Prevalence and founder effect of DRC1 exon 1–4 deletion in Korean patients with primary ciliary dyskinesia

Primary ciliary dyskinesia (PCD) is a genetically heterogeneous disorder affecting ciliary structure and function. PCD exhibiting dynein regulatory complex subunit 1 ( DRC1 ) exon 1–4 deletion has been reported in several Japanese PCD patients; however, no large scale studies have been performed. Here, we aimed to determine the prevalence and founder effect of this variant in the Korean population. Using an in-house copy number variation tool, we screened for DRC1 exon 1–4 deletion in 20 patients with PCD and exome data of 1435 patients in the Seoul National University Hospital repository. In cases of suspected DRC1 deletion, confirmatory gap-PCR was performed.
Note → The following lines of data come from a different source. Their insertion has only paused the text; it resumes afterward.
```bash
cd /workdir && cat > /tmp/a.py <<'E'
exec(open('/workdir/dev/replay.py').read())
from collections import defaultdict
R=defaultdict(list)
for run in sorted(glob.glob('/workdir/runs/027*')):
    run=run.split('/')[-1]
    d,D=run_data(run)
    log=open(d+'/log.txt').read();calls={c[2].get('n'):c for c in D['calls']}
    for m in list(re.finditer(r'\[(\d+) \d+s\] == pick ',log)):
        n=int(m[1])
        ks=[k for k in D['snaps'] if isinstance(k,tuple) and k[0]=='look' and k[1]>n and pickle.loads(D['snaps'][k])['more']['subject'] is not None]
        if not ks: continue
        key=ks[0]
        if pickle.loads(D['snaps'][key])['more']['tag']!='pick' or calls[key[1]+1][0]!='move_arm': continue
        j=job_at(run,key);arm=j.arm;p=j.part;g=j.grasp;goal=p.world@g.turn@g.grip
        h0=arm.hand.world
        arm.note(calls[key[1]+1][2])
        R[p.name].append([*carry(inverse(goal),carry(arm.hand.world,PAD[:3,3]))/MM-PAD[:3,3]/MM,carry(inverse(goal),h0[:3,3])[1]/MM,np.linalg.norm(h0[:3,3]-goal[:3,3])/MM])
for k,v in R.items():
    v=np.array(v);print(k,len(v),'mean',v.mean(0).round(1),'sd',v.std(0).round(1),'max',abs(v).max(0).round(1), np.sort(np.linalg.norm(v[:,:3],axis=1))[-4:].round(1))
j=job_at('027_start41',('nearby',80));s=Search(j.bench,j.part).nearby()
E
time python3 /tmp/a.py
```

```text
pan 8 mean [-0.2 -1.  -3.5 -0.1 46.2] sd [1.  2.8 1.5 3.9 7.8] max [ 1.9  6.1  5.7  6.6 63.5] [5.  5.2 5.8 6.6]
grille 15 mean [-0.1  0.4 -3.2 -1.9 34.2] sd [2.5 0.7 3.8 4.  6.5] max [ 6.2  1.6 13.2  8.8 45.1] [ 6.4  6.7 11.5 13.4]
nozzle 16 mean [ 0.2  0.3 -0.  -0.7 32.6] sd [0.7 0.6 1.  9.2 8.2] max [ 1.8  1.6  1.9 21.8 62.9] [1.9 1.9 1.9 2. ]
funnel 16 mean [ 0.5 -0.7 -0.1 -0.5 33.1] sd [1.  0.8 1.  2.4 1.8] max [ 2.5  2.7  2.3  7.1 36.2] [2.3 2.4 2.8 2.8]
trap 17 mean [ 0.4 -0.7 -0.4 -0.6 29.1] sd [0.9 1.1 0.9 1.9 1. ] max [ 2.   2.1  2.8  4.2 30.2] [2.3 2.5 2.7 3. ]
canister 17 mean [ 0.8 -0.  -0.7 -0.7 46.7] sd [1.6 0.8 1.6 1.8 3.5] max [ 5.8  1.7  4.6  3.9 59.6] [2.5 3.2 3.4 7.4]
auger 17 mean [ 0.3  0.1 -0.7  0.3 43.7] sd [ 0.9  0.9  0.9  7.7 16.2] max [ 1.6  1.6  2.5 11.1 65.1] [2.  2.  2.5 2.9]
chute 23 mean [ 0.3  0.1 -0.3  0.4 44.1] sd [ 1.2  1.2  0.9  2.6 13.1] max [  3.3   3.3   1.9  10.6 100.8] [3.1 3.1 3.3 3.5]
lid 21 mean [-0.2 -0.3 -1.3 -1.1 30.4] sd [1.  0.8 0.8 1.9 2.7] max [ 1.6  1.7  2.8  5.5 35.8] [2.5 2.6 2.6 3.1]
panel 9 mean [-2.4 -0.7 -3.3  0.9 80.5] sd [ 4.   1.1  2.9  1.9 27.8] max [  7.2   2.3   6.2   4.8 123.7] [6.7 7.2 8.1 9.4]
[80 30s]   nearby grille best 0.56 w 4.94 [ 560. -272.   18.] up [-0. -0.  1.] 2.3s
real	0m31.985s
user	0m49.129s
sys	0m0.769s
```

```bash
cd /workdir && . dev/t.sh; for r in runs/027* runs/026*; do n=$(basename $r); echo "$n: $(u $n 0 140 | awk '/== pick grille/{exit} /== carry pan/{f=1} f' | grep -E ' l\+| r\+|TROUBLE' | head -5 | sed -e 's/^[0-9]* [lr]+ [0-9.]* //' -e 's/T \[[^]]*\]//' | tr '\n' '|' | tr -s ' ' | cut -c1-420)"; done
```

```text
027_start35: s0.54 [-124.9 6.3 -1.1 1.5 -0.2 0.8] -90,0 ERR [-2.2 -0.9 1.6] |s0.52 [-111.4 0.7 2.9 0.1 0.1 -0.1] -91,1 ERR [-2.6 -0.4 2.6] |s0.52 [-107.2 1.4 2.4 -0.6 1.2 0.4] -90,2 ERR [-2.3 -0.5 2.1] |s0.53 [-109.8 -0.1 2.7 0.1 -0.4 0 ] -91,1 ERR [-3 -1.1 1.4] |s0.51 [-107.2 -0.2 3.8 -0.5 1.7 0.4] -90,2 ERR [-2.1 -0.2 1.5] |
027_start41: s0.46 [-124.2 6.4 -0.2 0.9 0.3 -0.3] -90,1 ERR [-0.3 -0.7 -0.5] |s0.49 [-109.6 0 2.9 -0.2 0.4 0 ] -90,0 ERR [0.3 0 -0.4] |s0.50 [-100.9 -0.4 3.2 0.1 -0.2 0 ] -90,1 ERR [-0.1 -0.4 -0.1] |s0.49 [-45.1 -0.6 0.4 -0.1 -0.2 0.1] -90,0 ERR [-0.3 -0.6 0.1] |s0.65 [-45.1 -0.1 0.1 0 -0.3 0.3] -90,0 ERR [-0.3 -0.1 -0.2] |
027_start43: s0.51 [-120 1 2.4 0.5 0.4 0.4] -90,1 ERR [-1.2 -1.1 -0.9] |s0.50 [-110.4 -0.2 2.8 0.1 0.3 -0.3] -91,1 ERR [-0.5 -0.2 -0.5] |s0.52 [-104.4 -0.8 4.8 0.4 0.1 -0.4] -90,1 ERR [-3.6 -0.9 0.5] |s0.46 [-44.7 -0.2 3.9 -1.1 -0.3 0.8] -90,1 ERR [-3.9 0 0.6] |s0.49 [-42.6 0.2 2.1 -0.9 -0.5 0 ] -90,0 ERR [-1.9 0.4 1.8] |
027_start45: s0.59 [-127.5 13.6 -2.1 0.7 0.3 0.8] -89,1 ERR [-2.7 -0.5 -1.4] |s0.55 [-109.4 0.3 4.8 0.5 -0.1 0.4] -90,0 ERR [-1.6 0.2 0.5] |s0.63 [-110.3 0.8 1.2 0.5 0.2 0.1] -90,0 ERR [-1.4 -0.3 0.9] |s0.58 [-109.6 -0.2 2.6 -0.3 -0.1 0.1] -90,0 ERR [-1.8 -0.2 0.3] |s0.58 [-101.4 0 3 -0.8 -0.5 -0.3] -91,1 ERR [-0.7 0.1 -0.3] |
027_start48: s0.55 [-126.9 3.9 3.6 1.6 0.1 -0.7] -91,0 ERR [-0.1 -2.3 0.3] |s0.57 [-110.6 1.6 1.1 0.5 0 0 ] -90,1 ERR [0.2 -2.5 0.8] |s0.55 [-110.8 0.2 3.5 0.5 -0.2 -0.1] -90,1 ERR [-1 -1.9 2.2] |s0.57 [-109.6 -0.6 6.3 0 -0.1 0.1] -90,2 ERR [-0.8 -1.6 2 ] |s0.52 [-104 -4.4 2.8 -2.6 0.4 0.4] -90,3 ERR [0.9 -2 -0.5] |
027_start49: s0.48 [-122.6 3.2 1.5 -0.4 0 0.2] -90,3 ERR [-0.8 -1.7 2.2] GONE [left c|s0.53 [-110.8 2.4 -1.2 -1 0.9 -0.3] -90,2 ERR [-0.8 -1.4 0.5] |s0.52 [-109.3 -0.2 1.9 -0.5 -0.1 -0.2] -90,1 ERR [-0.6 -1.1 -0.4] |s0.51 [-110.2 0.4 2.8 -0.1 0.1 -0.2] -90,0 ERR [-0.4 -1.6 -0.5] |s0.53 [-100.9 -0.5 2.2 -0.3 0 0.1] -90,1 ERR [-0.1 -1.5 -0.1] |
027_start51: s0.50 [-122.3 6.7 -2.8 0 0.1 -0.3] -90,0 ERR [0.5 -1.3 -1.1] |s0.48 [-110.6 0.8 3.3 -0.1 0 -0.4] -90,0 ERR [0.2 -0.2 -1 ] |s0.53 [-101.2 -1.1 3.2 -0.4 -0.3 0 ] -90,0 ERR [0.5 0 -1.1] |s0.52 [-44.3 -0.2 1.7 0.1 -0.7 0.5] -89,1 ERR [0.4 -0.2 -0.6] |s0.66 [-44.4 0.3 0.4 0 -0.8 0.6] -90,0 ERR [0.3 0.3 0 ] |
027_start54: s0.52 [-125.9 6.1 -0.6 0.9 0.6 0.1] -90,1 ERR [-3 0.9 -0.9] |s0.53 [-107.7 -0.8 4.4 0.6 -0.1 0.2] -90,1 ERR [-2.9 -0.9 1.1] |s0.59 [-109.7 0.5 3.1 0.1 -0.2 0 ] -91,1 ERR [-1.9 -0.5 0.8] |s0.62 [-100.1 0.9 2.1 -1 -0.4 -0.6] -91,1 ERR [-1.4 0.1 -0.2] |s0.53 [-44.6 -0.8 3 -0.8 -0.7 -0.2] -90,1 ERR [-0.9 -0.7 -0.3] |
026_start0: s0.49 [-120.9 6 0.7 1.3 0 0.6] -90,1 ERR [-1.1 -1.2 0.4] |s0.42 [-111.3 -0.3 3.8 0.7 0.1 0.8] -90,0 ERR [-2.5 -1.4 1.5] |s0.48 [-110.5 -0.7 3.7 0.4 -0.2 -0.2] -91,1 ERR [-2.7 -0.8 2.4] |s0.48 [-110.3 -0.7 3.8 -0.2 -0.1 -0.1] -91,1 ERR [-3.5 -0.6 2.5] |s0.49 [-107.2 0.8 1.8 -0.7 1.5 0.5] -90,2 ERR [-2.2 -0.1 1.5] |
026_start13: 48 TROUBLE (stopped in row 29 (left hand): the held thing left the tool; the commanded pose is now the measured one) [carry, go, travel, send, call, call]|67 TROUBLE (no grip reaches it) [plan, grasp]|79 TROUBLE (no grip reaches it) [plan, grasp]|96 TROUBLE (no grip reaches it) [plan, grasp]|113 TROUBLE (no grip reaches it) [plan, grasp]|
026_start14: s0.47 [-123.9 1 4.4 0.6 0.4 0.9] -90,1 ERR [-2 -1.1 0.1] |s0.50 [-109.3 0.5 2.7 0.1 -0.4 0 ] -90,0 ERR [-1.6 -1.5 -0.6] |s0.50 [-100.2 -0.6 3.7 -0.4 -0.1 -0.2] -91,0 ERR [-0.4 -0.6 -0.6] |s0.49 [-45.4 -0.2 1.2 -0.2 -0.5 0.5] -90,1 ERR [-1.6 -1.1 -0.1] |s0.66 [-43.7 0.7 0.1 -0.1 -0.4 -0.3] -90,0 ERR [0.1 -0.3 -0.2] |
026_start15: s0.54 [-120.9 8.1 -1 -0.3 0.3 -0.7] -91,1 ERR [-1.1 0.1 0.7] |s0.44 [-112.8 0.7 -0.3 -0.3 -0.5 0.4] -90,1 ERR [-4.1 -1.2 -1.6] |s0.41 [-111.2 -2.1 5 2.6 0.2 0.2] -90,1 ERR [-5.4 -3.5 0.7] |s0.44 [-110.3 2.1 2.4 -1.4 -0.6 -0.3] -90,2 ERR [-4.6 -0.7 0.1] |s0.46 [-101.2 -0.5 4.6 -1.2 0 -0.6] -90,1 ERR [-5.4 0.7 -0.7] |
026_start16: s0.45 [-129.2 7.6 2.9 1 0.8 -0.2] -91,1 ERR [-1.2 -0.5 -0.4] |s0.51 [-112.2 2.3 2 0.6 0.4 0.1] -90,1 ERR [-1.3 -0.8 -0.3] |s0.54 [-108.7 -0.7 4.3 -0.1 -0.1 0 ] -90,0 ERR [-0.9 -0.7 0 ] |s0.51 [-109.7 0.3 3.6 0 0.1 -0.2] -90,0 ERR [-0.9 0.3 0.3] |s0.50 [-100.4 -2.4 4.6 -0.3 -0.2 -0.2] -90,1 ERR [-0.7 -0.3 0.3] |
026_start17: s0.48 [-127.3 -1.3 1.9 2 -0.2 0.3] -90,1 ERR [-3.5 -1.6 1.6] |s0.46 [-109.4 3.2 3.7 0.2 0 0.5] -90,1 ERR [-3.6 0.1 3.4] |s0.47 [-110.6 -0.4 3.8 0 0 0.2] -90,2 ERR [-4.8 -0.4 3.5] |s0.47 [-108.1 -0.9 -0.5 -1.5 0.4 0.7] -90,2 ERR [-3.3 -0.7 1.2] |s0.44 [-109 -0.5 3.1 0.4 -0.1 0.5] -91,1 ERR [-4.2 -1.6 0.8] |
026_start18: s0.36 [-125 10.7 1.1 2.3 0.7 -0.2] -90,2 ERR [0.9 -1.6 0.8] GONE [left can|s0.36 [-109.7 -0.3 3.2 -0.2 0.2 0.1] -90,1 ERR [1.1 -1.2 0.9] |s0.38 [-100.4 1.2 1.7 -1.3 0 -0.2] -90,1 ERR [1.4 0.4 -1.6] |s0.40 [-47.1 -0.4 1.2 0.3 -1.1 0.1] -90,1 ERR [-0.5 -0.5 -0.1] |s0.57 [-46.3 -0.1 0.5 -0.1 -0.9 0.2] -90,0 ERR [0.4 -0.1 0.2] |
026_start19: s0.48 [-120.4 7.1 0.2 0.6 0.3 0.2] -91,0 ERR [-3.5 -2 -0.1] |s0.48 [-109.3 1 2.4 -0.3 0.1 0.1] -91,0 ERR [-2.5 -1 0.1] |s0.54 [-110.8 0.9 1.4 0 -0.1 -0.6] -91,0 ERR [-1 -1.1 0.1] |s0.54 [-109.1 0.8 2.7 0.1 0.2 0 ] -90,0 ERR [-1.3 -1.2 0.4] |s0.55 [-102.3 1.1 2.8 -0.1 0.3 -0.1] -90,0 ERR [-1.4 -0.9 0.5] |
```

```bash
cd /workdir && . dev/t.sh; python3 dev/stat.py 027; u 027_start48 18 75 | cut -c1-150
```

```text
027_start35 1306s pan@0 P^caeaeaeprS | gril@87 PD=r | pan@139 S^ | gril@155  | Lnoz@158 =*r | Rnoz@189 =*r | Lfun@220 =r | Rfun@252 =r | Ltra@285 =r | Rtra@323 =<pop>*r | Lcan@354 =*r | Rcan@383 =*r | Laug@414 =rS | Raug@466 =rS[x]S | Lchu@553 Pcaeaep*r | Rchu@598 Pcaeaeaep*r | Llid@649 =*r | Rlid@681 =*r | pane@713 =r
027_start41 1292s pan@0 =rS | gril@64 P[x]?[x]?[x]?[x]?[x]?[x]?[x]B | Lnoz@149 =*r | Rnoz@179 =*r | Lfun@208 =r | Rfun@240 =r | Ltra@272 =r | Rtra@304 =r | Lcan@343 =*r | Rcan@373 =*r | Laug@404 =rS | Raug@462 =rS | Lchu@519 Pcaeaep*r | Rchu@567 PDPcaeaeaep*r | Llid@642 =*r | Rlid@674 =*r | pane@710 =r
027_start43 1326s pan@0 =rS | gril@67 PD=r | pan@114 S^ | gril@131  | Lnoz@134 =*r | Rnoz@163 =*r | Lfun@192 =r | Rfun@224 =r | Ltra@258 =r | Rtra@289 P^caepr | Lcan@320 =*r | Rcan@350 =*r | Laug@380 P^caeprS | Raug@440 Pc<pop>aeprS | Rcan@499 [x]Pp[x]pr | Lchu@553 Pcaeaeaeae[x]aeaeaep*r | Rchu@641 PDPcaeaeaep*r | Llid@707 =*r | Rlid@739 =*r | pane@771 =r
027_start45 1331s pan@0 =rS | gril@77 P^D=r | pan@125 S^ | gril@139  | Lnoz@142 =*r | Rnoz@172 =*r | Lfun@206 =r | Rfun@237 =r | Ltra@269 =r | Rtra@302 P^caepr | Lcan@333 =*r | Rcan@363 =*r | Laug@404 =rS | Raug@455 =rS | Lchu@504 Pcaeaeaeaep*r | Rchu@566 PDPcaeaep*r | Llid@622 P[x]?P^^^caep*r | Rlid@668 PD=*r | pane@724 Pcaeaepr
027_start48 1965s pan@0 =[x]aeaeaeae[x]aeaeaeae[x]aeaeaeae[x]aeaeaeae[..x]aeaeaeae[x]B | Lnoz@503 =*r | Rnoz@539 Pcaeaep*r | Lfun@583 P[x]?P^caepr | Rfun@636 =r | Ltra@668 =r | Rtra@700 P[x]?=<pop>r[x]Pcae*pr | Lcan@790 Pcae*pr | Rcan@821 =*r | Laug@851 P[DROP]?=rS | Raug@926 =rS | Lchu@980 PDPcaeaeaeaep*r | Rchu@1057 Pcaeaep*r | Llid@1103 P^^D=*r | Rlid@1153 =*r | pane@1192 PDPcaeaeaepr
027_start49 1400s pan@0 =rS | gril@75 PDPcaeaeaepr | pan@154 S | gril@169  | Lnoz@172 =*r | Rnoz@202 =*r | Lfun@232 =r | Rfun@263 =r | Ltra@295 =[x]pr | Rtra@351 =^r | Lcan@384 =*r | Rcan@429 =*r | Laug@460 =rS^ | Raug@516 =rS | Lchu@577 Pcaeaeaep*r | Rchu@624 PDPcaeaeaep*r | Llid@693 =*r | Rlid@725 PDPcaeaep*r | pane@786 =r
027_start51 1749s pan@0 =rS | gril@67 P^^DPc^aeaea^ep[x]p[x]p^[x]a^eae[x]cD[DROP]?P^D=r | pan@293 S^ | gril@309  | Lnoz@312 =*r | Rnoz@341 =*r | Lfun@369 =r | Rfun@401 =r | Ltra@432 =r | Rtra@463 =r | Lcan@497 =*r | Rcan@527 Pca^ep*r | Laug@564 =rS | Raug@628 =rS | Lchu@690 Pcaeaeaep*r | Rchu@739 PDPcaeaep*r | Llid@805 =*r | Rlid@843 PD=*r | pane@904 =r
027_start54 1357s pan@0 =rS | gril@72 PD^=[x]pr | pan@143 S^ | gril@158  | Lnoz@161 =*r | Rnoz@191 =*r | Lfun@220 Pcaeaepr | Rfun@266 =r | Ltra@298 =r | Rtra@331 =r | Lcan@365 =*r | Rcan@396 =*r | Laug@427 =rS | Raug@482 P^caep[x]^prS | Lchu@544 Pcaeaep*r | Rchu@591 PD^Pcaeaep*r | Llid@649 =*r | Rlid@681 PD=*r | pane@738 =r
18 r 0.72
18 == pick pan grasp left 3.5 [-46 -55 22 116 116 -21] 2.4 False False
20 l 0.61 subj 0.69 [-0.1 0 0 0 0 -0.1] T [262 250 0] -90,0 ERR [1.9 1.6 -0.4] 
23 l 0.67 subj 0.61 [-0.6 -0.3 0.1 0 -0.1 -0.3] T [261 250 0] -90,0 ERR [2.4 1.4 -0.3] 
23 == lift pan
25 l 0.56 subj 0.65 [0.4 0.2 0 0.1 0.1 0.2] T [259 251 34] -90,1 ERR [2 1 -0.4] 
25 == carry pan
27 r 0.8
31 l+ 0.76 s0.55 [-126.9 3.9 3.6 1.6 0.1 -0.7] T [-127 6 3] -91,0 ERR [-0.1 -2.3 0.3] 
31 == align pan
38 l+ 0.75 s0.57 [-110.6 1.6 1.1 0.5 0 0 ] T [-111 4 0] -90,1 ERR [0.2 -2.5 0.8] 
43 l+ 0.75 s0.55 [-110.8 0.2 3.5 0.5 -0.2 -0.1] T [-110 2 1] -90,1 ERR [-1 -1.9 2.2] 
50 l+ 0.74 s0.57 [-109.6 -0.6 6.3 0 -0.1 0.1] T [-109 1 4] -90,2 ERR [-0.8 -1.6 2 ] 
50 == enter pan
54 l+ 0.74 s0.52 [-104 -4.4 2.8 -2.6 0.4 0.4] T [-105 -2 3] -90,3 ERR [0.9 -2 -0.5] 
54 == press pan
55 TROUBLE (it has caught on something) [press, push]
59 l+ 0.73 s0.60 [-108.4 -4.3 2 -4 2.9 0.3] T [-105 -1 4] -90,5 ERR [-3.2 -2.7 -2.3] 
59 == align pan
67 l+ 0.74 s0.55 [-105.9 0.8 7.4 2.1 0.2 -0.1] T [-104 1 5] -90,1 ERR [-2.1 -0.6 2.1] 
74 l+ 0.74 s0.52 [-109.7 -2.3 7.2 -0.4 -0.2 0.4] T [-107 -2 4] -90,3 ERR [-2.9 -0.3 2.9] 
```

In a PCD cohort, three of 20 (15%) patients were positive for DRC1 exon 1–4 deletion (NM_145038.5( DRC1 ): c.1‐3952_540 + 1331del27748‐bp) while pathogenic variants were found in CCDC39 (N = 1), DNAAF6 (N = 1), DNAH9 (N = 1). In the 1,435-sample exome data, seven patients (0.49%) were confirmed to have DRC1 exon 1–4 deletion. A chimeric sequence including the junction was searched from the 1000 Genomes Project data repository. One Japanese patient (0.96%) was found to have the same DRC1 exon 1–4 deletion, which was absent in other populations. This study demonstrated that the DRC1 exon 1–4 deletion is a founder mutation based on haplotype analysis. In summary, the prevalence of PCD based on DRC1 exon 1–4 deletion is particularly high in Korean and Japanese populations, which is attributed to the founder effect. Genetic testing for DRC1 exon 1–4 deletion should be considered as an initial screening tool for Korean and Japanese patients with PCD.